PCR plates usually use 96-well and 384-well formats, followed by 24-well and 48-well. The nature of the PCR machine used and the application in progress will determine whether the PCR plate is suitable for your experiment.
The "skirt" of the PCR plate is the plate around the plate. The skirt can provide better stability for the pipetting process during the construction of the reaction system, and provide better mechanical strength during automatic mechanical processing. PCR plates can be divided into no skirts, half skirts and full skirts.
Skirtless panels lack the surrounding panels. This type of reaction plate can be adapted to the modules of most PCR machines and real-time PCR machines, but it is not suitable for automation applications.
The semi-skirt board has a short edge around the edge of the board to provide sufficient support during the pipetting process. Most PCR machines use a semi-skirt board.
The PCR plate with full skirt has an edge panel covering the height of the plate. This plate format is suitable for PCR machines with protruding modules (which can be conducive to automated operation) and can be firmly adapted. The full skirt also enhances mechanical strength, making it ideal for using robotic platforms in automated workflows.

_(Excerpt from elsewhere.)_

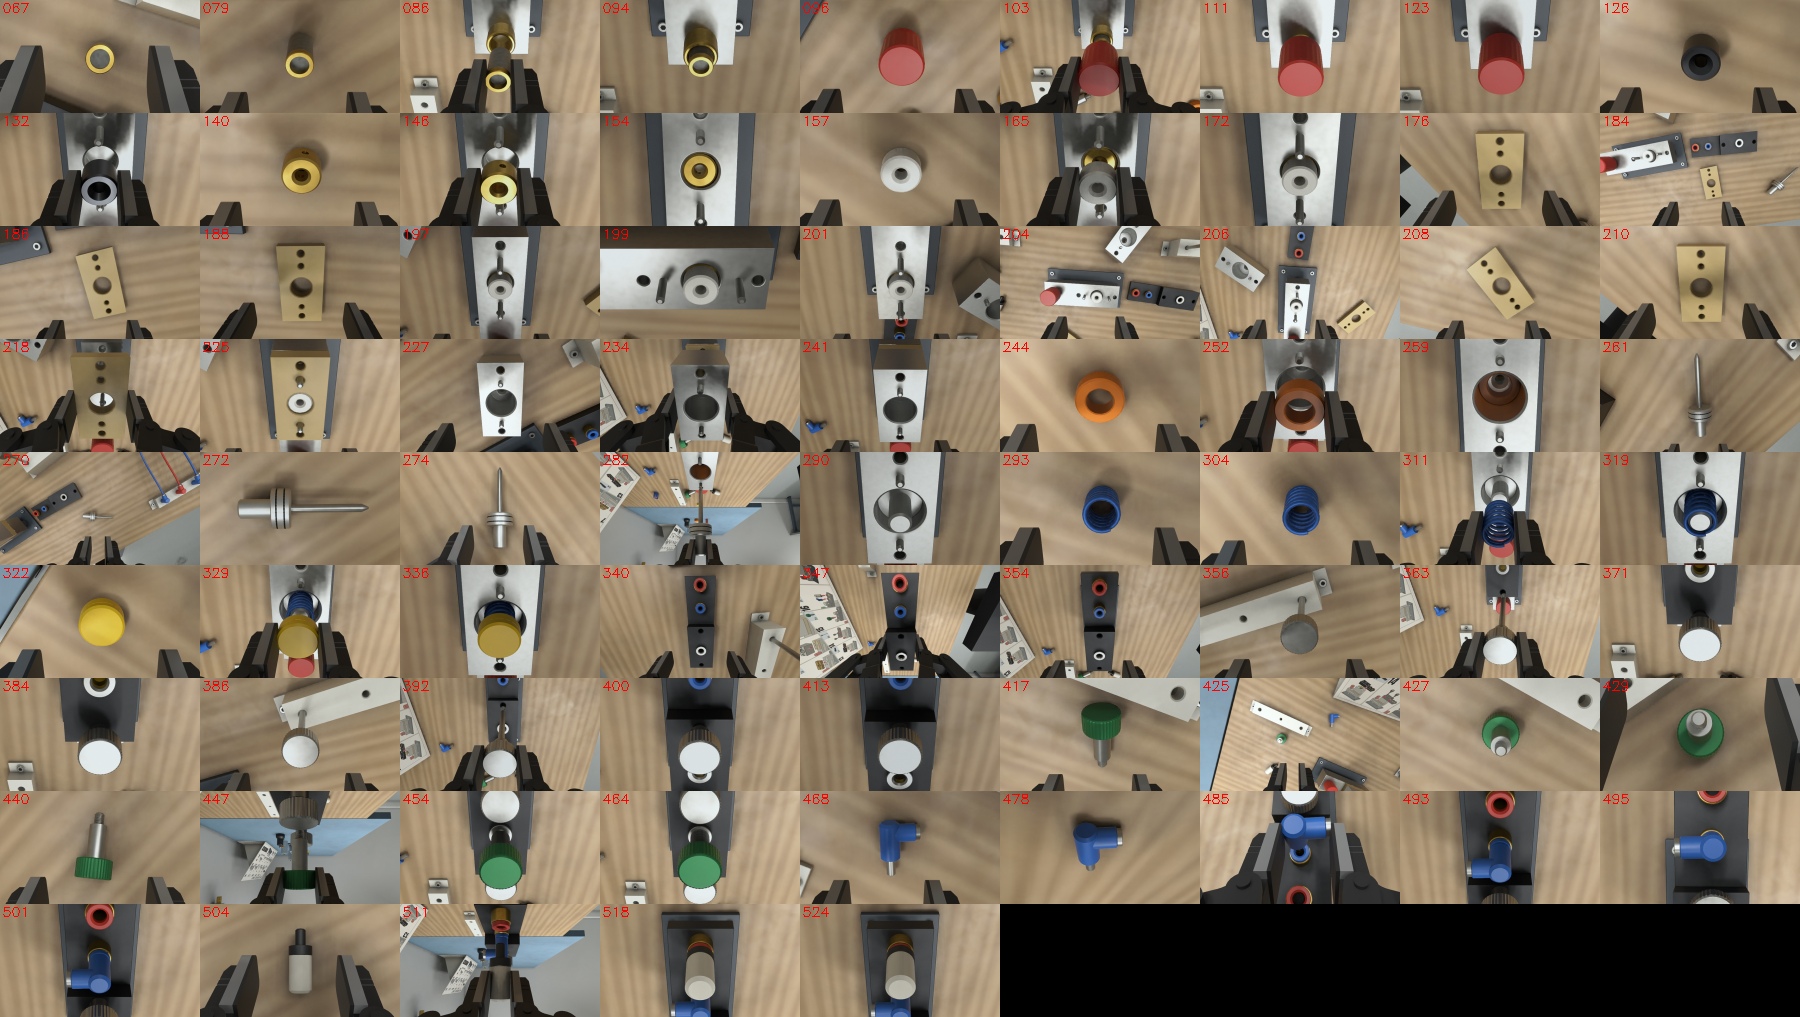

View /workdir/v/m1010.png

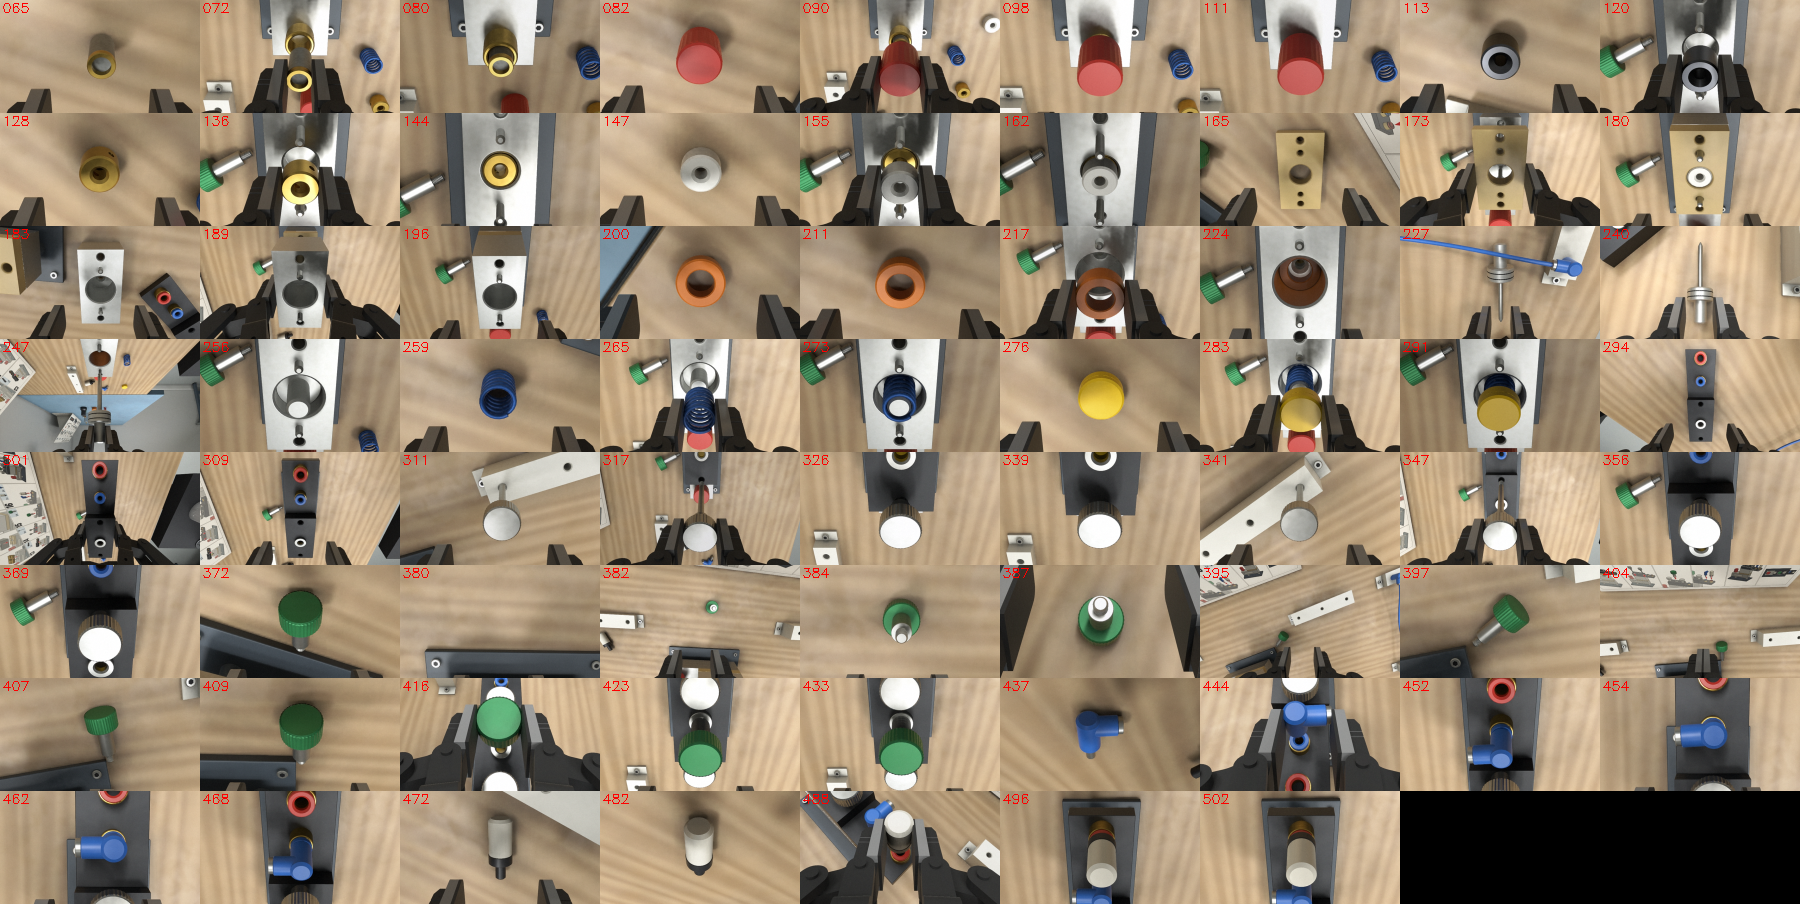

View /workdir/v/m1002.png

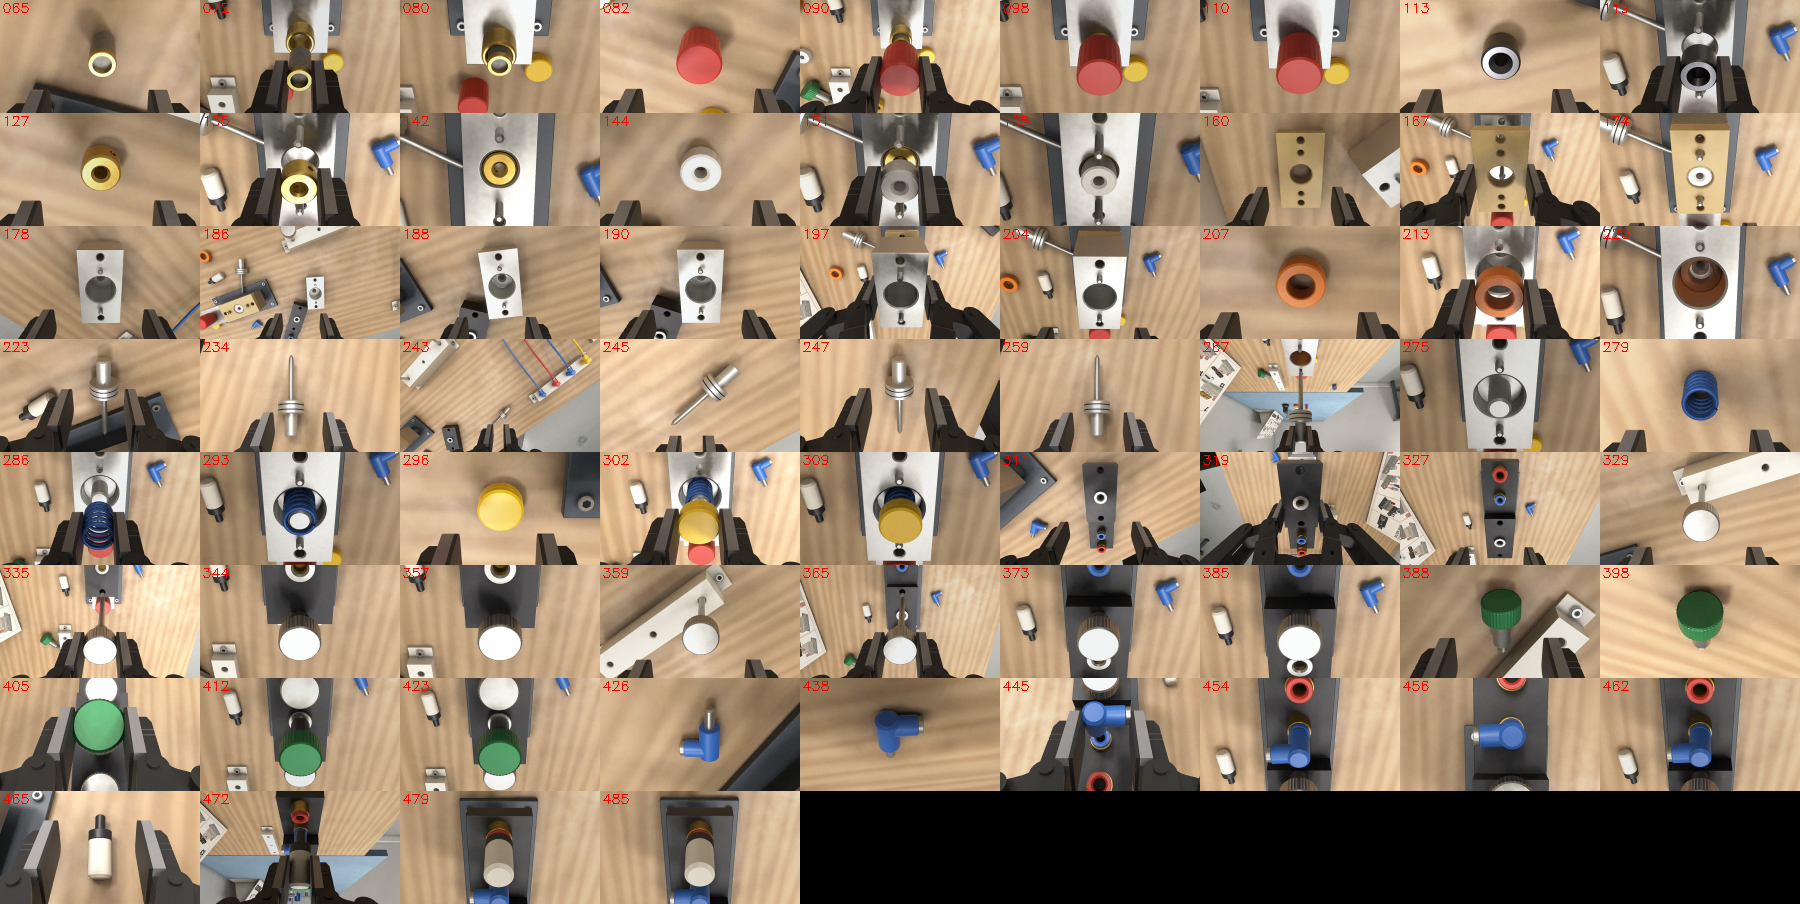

The surface of the board refers to its upper surface. The full flat panel design is suitable for most PCR machines and is easy to seal and handle. The edge raised plate design has good adaptability to certain PCR instruments, which helps to balance the pressure of the hot cover without the need for an adapter, ensuring good heat transfer and reliable experimental results.
PCR plates are usually available in a variety of different color formats to facilitate visual differentiation and identification of samples, especially in high-throughput experiments. Although the color of the plastic has no effect on DNA amplification, when setting up the real-time PCR reaction, compared with transparent consumables, we use white plastic consumables or frosted plastic consumables to achieve sensitive and accurate fluorescence detection. .
Comparison of the results of qPCR using transparent and white consumables. Compared with transparent holes, the Ct value of white holes is lower (higher sensitivity). The white holes also show higher consistency in technical repetitions.
White consumables improve the sensitivity and consistency of qPCR data by preventing fluorescence from refracting out of the tube. When the refraction is reduced by Z, more signal is reflected back to the detector, thereby increasing the signal-to-noise ratio. In addition, the white tube wall can prevent the fluorescent signal from being transmitted to the PCR instrument module, avoiding being absorbed or inconsistently reflecting the fluorescent signal, so that the difference in repeated experiments is reduced to Z low.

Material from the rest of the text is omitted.